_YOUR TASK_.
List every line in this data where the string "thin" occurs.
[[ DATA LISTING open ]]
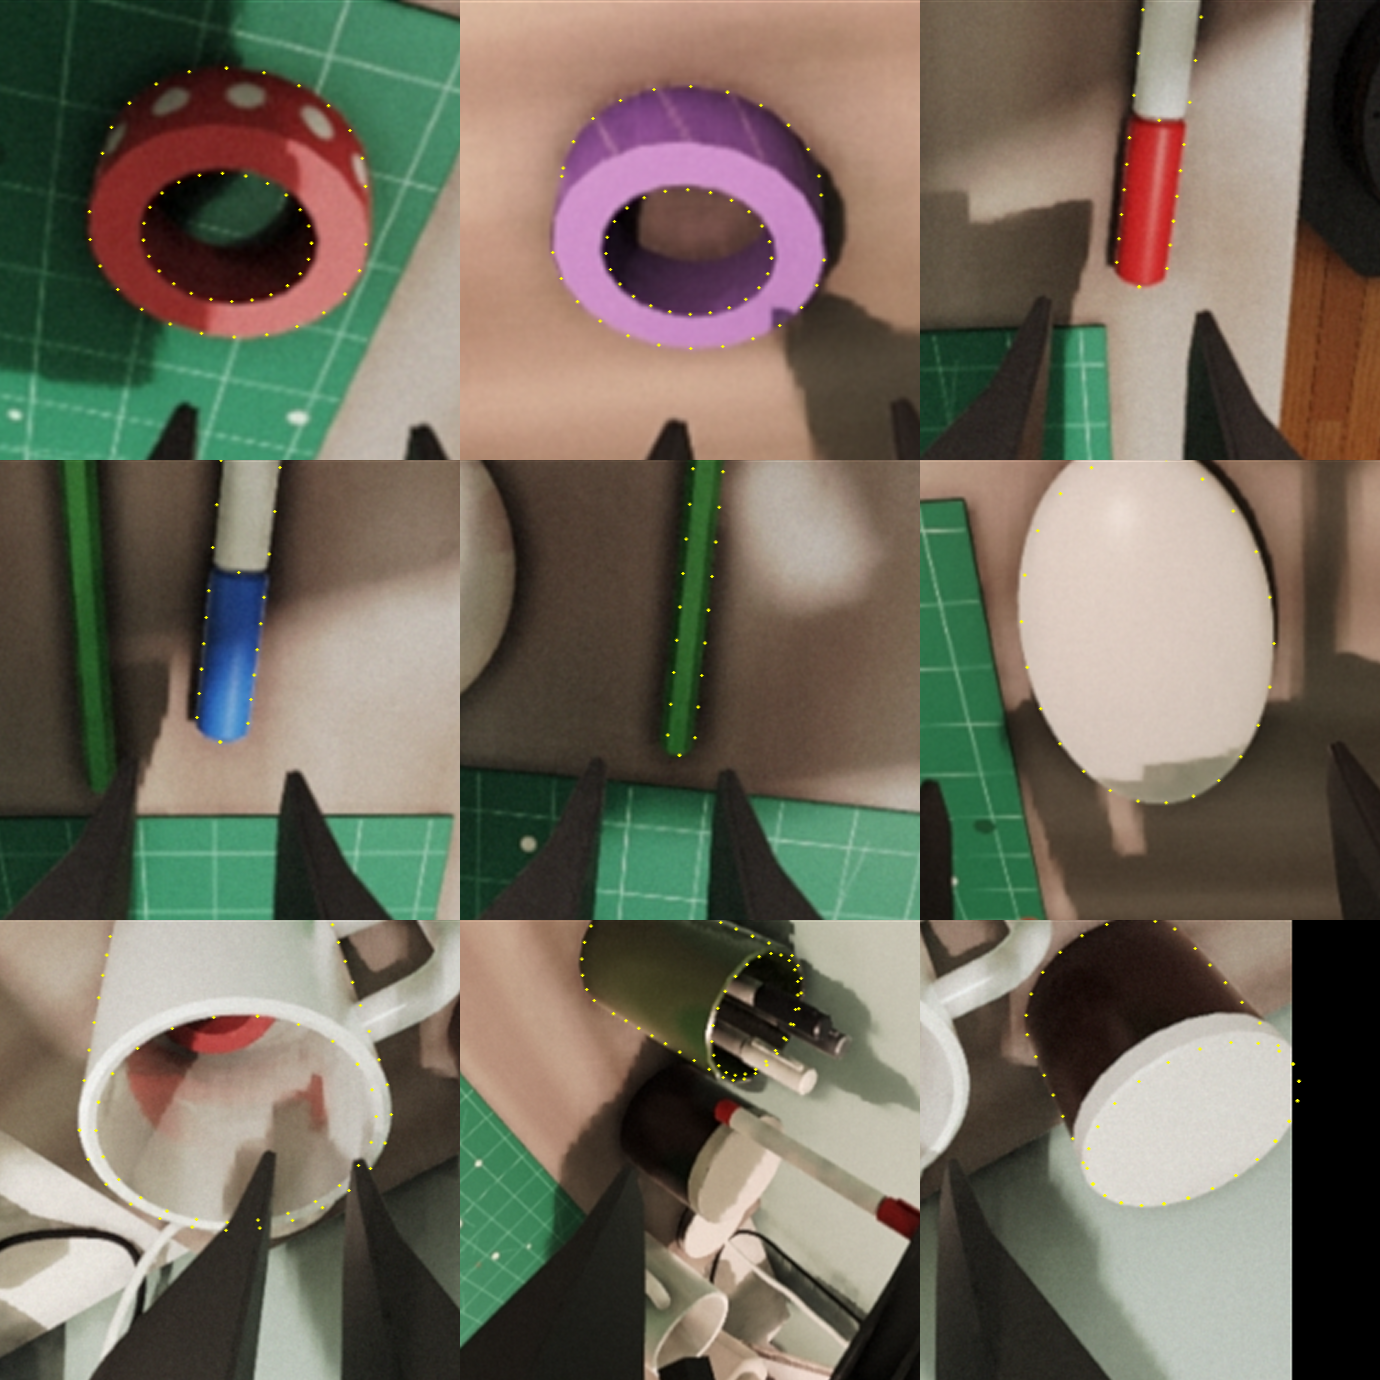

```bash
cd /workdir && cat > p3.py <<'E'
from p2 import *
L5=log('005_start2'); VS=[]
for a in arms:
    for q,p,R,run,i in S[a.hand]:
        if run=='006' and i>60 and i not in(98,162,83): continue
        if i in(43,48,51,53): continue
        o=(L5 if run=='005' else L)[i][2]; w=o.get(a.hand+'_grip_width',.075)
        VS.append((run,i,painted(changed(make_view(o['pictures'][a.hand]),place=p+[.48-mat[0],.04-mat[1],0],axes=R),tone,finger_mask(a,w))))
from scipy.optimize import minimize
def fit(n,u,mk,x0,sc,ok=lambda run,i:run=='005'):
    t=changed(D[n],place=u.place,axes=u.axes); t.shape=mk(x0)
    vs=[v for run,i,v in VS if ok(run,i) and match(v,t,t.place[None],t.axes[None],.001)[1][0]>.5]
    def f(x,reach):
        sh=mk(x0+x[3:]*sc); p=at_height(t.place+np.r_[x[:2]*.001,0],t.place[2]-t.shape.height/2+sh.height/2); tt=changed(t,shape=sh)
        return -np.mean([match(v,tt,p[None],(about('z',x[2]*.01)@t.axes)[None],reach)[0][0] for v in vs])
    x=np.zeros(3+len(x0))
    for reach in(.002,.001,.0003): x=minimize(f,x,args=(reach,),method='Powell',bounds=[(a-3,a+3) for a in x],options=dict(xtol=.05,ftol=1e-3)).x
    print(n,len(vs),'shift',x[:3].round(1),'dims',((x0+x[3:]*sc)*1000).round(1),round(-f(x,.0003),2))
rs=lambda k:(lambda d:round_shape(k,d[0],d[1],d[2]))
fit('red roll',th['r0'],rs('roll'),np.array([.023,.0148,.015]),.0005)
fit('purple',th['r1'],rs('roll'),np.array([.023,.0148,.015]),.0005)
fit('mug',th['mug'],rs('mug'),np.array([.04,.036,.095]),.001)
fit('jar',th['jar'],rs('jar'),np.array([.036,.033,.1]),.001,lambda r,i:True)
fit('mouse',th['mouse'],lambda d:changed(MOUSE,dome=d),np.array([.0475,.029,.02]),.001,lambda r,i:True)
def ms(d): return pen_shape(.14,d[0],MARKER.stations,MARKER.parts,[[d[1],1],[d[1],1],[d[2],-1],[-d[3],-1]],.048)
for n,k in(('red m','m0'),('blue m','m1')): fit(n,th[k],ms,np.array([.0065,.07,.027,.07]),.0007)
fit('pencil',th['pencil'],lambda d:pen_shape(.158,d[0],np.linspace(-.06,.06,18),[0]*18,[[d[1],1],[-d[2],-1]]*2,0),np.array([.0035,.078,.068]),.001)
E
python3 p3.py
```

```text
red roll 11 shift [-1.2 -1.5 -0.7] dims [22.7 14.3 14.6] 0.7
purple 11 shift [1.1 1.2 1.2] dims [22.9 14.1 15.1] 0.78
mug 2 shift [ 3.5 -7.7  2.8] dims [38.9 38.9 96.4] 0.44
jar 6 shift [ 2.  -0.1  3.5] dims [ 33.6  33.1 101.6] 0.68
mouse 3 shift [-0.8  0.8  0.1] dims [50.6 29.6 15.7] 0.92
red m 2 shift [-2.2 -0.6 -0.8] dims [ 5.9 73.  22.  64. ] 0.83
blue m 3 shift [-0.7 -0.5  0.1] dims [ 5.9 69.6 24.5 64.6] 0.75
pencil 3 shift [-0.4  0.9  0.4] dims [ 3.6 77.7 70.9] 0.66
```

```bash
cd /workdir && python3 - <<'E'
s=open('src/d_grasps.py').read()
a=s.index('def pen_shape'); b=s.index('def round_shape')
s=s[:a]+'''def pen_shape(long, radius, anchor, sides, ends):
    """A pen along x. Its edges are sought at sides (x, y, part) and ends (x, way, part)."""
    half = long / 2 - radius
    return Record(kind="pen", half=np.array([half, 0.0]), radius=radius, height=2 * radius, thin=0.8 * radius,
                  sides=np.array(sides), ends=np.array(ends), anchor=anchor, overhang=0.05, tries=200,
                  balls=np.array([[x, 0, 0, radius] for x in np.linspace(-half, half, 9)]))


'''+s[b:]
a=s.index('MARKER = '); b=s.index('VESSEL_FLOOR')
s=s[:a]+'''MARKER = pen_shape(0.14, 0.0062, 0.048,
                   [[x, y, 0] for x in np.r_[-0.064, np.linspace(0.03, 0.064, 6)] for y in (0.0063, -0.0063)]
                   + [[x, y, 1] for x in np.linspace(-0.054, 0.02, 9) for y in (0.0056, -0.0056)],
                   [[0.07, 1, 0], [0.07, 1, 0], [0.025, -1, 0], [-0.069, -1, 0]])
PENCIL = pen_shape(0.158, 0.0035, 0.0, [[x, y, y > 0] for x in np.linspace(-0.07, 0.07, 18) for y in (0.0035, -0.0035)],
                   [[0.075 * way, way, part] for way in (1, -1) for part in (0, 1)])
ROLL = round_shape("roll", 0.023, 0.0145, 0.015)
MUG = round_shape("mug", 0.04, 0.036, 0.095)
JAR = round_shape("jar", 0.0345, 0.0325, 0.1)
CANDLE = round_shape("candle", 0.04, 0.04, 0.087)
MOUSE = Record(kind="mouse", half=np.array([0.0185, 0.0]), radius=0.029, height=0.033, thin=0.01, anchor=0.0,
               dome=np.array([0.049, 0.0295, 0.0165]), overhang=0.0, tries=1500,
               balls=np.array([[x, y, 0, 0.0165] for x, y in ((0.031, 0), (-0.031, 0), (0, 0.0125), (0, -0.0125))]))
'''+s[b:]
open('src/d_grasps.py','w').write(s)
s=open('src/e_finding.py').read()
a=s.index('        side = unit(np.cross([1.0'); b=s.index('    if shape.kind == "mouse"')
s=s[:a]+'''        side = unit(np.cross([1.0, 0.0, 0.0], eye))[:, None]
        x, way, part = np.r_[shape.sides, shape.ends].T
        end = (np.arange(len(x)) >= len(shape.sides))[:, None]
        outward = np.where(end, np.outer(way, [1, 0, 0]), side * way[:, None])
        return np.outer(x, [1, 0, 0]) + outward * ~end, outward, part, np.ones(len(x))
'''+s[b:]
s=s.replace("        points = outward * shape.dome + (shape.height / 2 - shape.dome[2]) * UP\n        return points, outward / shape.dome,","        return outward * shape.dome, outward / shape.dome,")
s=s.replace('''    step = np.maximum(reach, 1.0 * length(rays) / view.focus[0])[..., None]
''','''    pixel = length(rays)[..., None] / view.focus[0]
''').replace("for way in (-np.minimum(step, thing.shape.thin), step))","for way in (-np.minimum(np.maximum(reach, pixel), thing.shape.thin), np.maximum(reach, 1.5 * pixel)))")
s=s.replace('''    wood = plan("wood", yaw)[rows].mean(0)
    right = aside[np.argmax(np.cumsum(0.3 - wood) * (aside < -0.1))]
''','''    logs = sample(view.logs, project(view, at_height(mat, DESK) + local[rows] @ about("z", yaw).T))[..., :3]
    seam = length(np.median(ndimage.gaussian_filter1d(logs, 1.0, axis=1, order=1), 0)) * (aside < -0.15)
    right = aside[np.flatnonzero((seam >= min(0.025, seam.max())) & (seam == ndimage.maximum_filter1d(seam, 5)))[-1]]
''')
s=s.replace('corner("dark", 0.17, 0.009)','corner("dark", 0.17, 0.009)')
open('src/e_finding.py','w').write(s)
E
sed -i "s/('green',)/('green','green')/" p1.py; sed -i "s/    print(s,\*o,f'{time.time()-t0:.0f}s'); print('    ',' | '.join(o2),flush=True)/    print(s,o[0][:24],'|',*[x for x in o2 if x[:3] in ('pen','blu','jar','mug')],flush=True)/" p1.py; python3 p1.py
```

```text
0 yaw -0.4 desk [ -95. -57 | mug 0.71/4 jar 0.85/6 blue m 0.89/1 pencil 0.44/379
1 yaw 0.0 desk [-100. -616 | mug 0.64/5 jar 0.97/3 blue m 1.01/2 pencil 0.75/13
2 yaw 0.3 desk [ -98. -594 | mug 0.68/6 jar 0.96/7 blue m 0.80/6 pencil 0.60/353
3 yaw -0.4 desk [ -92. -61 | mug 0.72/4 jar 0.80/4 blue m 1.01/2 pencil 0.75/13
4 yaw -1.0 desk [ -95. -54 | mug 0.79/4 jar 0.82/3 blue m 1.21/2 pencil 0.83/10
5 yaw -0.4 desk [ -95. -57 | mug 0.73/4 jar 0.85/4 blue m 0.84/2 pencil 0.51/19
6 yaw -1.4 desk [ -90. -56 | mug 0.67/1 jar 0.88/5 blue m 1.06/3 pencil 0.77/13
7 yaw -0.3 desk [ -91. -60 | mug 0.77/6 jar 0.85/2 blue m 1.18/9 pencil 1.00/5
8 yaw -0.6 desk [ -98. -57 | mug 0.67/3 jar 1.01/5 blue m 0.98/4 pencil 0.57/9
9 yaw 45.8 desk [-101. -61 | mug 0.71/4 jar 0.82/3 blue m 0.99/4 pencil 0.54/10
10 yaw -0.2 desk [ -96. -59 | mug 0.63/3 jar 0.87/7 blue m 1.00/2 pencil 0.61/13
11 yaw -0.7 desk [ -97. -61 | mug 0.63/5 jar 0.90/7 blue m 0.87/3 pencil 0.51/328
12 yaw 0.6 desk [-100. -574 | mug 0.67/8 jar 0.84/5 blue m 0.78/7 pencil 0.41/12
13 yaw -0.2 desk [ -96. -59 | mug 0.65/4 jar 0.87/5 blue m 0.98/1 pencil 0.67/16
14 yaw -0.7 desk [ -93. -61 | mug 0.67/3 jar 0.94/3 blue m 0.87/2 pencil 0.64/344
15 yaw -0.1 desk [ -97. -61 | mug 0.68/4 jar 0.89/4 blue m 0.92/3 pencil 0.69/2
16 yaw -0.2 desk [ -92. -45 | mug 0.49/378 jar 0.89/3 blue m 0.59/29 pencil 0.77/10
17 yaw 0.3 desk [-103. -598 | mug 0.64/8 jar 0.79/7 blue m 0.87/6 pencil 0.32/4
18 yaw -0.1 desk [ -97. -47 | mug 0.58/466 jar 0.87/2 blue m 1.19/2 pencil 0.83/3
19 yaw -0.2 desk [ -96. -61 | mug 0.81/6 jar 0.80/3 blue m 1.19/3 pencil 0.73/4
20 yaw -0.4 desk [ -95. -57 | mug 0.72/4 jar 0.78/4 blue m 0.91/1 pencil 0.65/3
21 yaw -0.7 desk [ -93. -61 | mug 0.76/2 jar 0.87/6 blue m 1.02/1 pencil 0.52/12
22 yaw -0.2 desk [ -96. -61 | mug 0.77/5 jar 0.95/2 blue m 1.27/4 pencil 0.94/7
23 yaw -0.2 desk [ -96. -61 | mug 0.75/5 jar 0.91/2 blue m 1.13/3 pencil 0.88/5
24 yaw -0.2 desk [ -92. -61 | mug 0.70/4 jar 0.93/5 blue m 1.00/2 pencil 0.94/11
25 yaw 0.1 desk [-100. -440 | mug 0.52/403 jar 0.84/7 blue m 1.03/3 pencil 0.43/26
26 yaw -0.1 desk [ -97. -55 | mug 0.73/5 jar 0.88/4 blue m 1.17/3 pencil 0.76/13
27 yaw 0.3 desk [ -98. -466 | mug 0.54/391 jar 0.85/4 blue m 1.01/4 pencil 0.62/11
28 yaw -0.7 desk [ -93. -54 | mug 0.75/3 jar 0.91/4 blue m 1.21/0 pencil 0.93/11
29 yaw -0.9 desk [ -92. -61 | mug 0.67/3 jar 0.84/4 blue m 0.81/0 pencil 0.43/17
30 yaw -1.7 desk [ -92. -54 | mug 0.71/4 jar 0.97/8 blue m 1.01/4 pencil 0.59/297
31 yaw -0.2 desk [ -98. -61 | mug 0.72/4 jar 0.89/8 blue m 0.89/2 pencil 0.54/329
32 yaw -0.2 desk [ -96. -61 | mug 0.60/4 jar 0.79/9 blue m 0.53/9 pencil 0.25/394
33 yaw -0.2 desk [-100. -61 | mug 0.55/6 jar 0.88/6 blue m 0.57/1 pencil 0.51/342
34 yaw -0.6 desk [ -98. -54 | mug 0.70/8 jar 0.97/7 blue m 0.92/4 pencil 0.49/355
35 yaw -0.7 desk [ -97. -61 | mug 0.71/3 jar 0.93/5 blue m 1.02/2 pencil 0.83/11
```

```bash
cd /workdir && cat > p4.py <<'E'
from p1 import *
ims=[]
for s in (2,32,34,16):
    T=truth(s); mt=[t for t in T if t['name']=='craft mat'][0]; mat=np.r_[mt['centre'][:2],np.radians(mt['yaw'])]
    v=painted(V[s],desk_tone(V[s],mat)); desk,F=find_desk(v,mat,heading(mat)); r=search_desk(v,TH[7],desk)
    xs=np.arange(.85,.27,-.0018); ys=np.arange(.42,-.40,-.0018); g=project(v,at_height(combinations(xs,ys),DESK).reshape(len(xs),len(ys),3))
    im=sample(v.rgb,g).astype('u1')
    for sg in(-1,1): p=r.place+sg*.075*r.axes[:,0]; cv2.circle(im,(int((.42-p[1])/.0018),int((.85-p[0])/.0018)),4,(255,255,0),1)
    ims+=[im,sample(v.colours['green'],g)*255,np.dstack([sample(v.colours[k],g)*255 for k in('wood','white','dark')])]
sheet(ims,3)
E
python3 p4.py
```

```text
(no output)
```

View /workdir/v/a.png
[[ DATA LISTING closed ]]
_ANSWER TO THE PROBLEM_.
    return Record(kind="pen", half=np.array([half, 0.0]), radius=radius, height=2 * radius, thin=0.8 * radius,
MOUSE = Record(kind="mouse", half=np.array([0.0185, 0.0]), radius=0.029, height=0.033, thin=0.01, anchor=0.0,
''').replace("for way in (-np.minimum(step, thing.shape.thin), step))","for way in (-np.minimum(np.maximum(reach, pixel), thing.shape.thin), np.maximum(reach, 1.5 * pixel)))")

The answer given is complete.